My journey from self publishing to traditional
January 20, 2015
Recently I
went to Armageddon in Melbourne with good friend and fellow author Kimberley
Clark. For those of you who don’t know, Armageddon is a comic/pop culture
convention that is held in Australia and New Zealand. I’d never done anything
like that before. Sure, I attended an author convention in March this year, but
it was saturated with romance/erotica authors, so little ol’ me with my dark
urban fantasy books simply didn’t get a look in.
But
comic/pop culture conventions are a different story. I soon realized that I’d
found my place. While there, a lot of people approached our table. They were excited
and had so many questions for us. The most common opening statement was: “I’m
writing a book too. How do you go about getting your books published?”
Of course,
there are two methods: self-publishing and traditional, and I’ve been lucky
enough to have experienced both.
Self-publishing
has shaken off the stigma of simply being vanity publishing in the last four to
five years, and for some authors, self-publishing has been very lucrative and
successful. For others, the opposite is true. You might have the greatest book
ever written, but unless the right people take notice, it’ll just be another
book.
I started
off my writing career as a self-published author. After a couple of years of
rejections from major publishing houses and literary agents, I was left with
two options. Give up and keep going. I didn’t understand the term ‘give up’, so
‘keep going’ it was. That was when I discovered Kindle’s KDP program. Can you
imagine it? A way to get your books published and out there into the world
without someone telling you, “no you can’t.”
And that is
exactly what I did. But what I didn’t know at the time was that if you want to
be taken seriously, and if you want to be professional, self-publishing
requires a phenomenal amount of work. It’s not enough to simply write the book.

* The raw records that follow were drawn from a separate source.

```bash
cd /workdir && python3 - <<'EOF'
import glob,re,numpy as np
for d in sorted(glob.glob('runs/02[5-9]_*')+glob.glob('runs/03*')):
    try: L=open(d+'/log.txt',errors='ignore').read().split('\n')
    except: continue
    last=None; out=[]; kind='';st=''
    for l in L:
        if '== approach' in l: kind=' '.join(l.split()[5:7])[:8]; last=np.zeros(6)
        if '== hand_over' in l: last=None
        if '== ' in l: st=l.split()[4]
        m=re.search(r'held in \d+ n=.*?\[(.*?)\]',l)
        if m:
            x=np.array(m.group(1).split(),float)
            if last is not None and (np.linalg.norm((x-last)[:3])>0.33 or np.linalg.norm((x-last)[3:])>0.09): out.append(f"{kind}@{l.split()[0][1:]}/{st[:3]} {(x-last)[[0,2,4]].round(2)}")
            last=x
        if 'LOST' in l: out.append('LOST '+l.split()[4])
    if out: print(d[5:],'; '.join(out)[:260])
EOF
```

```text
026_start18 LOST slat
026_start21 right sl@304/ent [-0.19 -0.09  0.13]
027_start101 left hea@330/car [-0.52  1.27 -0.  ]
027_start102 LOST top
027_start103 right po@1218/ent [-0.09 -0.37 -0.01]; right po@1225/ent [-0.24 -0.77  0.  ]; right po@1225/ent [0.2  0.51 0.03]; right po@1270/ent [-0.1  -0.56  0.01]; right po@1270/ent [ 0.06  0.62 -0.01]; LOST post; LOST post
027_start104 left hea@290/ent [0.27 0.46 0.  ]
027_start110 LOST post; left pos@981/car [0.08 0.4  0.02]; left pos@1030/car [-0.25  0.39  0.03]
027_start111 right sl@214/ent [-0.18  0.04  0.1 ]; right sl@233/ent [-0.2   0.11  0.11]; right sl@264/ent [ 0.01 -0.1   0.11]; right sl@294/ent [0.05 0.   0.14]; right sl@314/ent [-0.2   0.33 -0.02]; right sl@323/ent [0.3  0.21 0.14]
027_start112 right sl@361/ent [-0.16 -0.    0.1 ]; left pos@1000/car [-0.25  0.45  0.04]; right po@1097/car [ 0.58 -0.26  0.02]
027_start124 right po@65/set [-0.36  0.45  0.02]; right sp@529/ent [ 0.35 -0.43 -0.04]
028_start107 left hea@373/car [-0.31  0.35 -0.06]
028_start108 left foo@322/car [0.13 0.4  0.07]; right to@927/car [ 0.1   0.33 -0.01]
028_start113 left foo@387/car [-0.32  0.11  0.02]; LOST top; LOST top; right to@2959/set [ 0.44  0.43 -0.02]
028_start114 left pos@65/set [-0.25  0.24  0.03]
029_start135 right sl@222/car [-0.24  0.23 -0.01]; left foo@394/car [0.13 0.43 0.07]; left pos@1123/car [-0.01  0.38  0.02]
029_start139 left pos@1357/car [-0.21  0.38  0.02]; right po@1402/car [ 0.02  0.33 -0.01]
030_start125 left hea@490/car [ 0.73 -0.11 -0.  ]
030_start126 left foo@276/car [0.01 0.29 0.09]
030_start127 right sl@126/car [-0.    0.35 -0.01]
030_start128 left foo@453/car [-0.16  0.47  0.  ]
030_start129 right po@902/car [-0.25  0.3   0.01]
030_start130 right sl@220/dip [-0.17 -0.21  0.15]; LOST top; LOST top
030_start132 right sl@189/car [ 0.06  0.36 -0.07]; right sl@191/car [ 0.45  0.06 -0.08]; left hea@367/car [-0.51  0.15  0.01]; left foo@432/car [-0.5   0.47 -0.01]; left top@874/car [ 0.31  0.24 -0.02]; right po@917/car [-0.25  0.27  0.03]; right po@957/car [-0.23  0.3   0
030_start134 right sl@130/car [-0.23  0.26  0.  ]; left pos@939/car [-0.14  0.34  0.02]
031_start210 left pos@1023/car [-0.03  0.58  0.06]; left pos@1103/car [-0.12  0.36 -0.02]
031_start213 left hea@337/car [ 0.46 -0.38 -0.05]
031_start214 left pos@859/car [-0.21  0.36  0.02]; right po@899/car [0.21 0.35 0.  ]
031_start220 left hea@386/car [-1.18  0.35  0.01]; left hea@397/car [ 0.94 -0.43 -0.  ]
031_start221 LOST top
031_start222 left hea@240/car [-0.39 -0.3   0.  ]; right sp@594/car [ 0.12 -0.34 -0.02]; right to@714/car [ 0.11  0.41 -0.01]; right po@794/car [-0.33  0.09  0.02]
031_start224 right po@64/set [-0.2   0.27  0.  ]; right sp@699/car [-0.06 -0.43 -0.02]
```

You have to spend time, and money (A LOT of money), on making sure it’s the
best book it can be. That means editors and proof readers and cover artists and
time spent on promoting your work on so many social media platforms that
sometimes it makes your head spin!
It was a
crazy ride, and I never realized just how much a publisher does for the author
until two of my books were picked up by Momentum earlier this year. When I
first read the email telling me they were interested in my books, I had to read
it again…and again, and then take it to my husband so he could read it too. I
remember asking him, “Is this saying what I think it’s saying?” When he said I
wasn’t going crazy and that I had read it correctly the first time, I just kind
of sat there for a little while and absorbed the news. An honest-to-god
publisher wanted my books?
After that
first phone call with Momentum, I knew that this was what I wanted—what I’d
always wanted. From there, things started happening. I had an editor. I had a
copy editor. I had a proof reader. I had a publicist and marketing teams. I had
someone to take my ideas for the re-vamped cover and create something visually
stunning.
Having all
these people and resources at my disposal has been great. It meant that I
didn’t have to worry about finding editors and proof readers to go over the
manuscript. It also meant that I didn’t have to spend hours on Photoshop trying
to perfect my cover, or deal with formatting the book for e-book and paperback.
Many
self-published authors think that their publisher will simply take away all
their creative rights, but I have to tell you that that’s simply not true. If
the author works with the publishing team, magic happens. Although many things
are now done for me, there is still one element that stays the same between
being self-published and traditionally published, and that is promoting
yourself.
It’s a
twenty-four seven kind of thing, and at the end of the day, it benefits you as
well as your publisher. I’m still new to all of this, but I’ve come to realize
that a publisher/author relationship is symbiotic. The publisher wouldn’t have
a business without authors and authors wouldn’t have the opportunity to have
their books read without a publisher. So whether you choose to go down the
self-publishing route (as many previously published authors are now doing, too)
or if you’re hanging out for the recognition from a traditional publisher, know
that it is a lot of hard work either way, but so very worth it.